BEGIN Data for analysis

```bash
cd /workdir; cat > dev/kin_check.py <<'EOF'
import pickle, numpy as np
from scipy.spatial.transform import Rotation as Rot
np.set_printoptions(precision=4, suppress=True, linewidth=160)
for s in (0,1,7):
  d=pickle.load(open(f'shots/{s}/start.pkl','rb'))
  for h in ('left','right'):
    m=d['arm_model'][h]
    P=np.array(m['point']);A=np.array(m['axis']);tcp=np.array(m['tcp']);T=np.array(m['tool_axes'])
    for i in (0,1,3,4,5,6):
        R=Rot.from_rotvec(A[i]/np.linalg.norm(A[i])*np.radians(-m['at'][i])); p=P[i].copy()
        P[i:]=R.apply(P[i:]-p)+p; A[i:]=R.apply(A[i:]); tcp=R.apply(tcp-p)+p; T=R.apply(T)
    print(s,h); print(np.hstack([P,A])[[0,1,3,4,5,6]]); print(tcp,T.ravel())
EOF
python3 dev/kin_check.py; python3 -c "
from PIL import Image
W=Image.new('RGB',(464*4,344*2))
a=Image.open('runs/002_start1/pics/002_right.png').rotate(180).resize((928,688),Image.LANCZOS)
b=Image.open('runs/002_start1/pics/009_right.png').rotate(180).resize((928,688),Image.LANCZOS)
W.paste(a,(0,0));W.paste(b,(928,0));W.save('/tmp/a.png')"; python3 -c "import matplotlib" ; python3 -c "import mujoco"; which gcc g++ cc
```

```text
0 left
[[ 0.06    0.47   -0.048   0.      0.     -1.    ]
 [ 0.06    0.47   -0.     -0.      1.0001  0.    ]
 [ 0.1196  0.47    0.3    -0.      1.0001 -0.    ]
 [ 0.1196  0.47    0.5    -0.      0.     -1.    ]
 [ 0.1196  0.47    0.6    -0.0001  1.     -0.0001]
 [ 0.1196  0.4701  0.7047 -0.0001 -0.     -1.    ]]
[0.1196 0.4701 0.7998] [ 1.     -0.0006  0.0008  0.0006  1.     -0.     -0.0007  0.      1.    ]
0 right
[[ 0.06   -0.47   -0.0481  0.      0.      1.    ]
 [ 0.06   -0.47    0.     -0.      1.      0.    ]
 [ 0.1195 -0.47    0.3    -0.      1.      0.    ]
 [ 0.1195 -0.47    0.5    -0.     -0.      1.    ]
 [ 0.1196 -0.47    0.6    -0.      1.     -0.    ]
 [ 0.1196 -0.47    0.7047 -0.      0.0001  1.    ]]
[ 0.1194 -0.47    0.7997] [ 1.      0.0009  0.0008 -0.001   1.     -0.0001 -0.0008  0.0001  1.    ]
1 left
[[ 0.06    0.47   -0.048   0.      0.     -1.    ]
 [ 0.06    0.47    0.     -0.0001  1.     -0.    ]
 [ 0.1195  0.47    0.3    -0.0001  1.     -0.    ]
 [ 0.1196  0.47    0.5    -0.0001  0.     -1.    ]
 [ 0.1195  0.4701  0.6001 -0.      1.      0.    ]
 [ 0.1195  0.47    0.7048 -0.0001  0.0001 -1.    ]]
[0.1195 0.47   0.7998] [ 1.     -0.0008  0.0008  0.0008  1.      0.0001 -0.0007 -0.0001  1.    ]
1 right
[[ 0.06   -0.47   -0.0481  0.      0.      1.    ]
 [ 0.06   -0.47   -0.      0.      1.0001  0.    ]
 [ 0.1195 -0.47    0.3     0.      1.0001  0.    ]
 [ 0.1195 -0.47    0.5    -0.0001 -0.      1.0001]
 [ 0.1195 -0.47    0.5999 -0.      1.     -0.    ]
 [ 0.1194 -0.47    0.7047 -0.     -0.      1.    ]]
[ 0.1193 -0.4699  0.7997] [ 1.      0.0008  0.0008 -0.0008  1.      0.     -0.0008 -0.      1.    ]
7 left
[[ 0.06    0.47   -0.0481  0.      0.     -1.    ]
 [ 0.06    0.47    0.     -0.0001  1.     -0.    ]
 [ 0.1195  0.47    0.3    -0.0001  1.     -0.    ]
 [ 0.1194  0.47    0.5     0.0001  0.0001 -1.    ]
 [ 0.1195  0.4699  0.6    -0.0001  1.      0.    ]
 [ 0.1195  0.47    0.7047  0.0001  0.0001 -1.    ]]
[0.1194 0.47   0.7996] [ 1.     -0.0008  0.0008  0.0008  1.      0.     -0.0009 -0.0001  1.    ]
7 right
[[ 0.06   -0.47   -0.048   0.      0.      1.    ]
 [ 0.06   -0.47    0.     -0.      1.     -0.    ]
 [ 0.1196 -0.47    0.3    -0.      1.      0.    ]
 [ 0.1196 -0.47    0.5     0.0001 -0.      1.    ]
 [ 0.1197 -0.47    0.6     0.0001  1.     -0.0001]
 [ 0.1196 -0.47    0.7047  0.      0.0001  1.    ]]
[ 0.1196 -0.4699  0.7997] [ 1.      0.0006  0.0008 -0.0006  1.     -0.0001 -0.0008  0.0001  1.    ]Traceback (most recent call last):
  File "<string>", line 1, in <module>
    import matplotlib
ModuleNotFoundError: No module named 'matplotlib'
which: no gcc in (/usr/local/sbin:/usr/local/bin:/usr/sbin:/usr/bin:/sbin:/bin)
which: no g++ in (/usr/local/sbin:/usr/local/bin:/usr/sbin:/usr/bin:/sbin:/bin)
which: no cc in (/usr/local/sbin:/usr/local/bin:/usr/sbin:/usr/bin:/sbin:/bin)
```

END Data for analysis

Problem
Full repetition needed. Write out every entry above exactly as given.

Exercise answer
```bash
cd /workdir; cat > dev/kin_check.py <<'EOF'
import pickle, numpy as np
from scipy.spatial.transform import Rotation as Rot
np.set_printoptions(precision=4, suppress=True, linewidth=160)
for s in (0,1,7):
  d=pickle.load(open(f'shots/{s}/start.pkl','rb'))
  for h in ('left','right'):
    m=d['arm_model'][h]
    P=np.array(m['point']);A=np.array(m['axis']);tcp=np.array(m['tcp']);T=np.array(m['tool_axes'])
    for i in (0,1,3,4,5,6):
        R=Rot.from_rotvec(A[i]/np.linalg.norm(A[i])*np.radians(-m['at'][i])); p=P[i].copy()
        P[i:]=R.apply(P[i:]-p)+p; A[i:]=R.apply(A[i:]); tcp=R.apply(tcp-p)+p; T=R.apply(T)
    print(s,h); print(np.hstack([P,A])[[0,1,3,4,5,6]]); print(tcp,T.ravel())
EOF
python3 dev/kin_check.py; python3 -c "
from PIL import Image
W=Image.new('RGB',(464*4,344*2))
a=Image.open('runs/002_start1/pics/002_right.png').rotate(180).resize((928,688),Image.LANCZOS)
b=Image.open('runs/002_start1/pics/009_right.png').rotate(180).resize((928,688),Image.LANCZOS)
W.paste(a,(0,0));W.paste(b,(928,0));W.save('/tmp/a.png')"; python3 -c "import matplotlib" ; python3 -c "import mujoco"; which gcc g++ cc
```

```text
0 left
[[ 0.06    0.47   -0.048   0.      0.     -1.    ]
 [ 0.06    0.47   -0.     -0.      1.0001  0.    ]
 [ 0.1196  0.47    0.3    -0.      1.0001 -0.    ]
 [ 0.1196  0.47    0.5    -0.      0.     -1.    ]
 [ 0.1196  0.47    0.6    -0.0001  1.     -0.0001]
 [ 0.1196  0.4701  0.7047 -0.0001 -0.     -1.    ]]
[0.1196 0.4701 0.7998] [ 1.     -0.0006  0.0008  0.0006  1.     -0.     -0.0007  0.      1.    ]
0 right
[[ 0.06   -0.47   -0.0481  0.      0.      1.    ]
 [ 0.06   -0.47    0.     -0.      1.      0.    ]
 [ 0.1195 -0.47    0.3    -0.      1.      0.    ]
 [ 0.1195 -0.47    0.5    -0.     -0.      1.    ]
 [ 0.1196 -0.47    0.6    -0.      1.     -0.    ]
 [ 0.1196 -0.47    0.7047 -0.      0.0001  1.    ]]
[ 0.1194 -0.47    0.7997] [ 1.      0.0009  0.0008 -0.001   1.     -0.0001 -0.0008  0.0001  1.    ]
1 left
[[ 0.06    0.47   -0.048   0.      0.     -1.    ]
 [ 0.06    0.47    0.     -0.0001  1.     -0.    ]
 [ 0.1195  0.47    0.3    -0.0001  1.     -0.    ]
 [ 0.1196  0.47    0.5    -0.0001  0.     -1.    ]
 [ 0.1195  0.4701  0.6001 -0.      1.      0.    ]
 [ 0.1195  0.47    0.7048 -0.0001  0.0001 -1.    ]]
[0.1195 0.47   0.7998] [ 1.     -0.0008  0.0008  0.0008  1.      0.0001 -0.0007 -0.0001  1.    ]
1 right
[[ 0.06   -0.47   -0.0481  0.      0.      1.    ]
 [ 0.06   -0.47   -0.      0.      1.0001  0.    ]
 [ 0.1195 -0.47    0.3     0.      1.0001  0.    ]
 [ 0.1195 -0.47    0.5    -0.0001 -0.      1.0001]
 [ 0.1195 -0.47    0.5999 -0.      1.     -0.    ]
 [ 0.1194 -0.47    0.7047 -0.     -0.      1.    ]]
[ 0.1193 -0.4699  0.7997] [ 1.      0.0008  0.0008 -0.0008  1.      0.     -0.0008 -0.      1.    ]
7 left
[[ 0.06    0.47   -0.0481  0.      0.     -1.    ]
 [ 0.06    0.47    0.     -0.0001  1.     -0.    ]
 [ 0.1195  0.47    0.3    -0.0001  1.     -0.    ]
 [ 0.1194  0.47    0.5     0.0001  0.0001 -1.    ]
 [ 0.1195  0.4699  0.6    -0.0001  1.      0.    ]
 [ 0.1195  0.47    0.7047  0.0001  0.0001 -1.    ]]
[0.1194 0.47   0.7996] [ 1.     -0.0008  0.0008  0.0008  1.      0.     -0.0009 -0.0001  1.    ]
7 right
[[ 0.06   -0.47   -0.048   0.      0.      1.    ]
 [ 0.06   -0.47    0.     -0.      1.     -0.    ]
 [ 0.1196 -0.47    0.3    -0.      1.      0.    ]
 [ 0.1196 -0.47    0.5     0.0001 -0.      1.    ]
 [ 0.1197 -0.47    0.6     0.0001  1.     -0.0001]
 [ 0.1196 -0.47    0.7047  0.      0.0001  1.    ]]
[ 0.1196 -0.4699  0.7997] [ 1.      0.0006  0.0008 -0.0006  1.     -0.0001 -0.0008  0.0001  1.    ]Traceback (most recent call last):
  File "<string>", line 1, in <module>
    import matplotlib
ModuleNotFoundError: No module named 'matplotlib'
which: no gcc in (/usr/local/sbin:/usr/local/bin:/usr/sbin:/usr/bin:/sbin:/bin)
which: no g++ in (/usr/local/sbin:/usr/local/bin:/usr/sbin:/usr/bin:/sbin:/bin)
which: no cc in (/usr/local/sbin:/usr/local/bin:/usr/sbin:/usr/bin:/sbin:/bin)
```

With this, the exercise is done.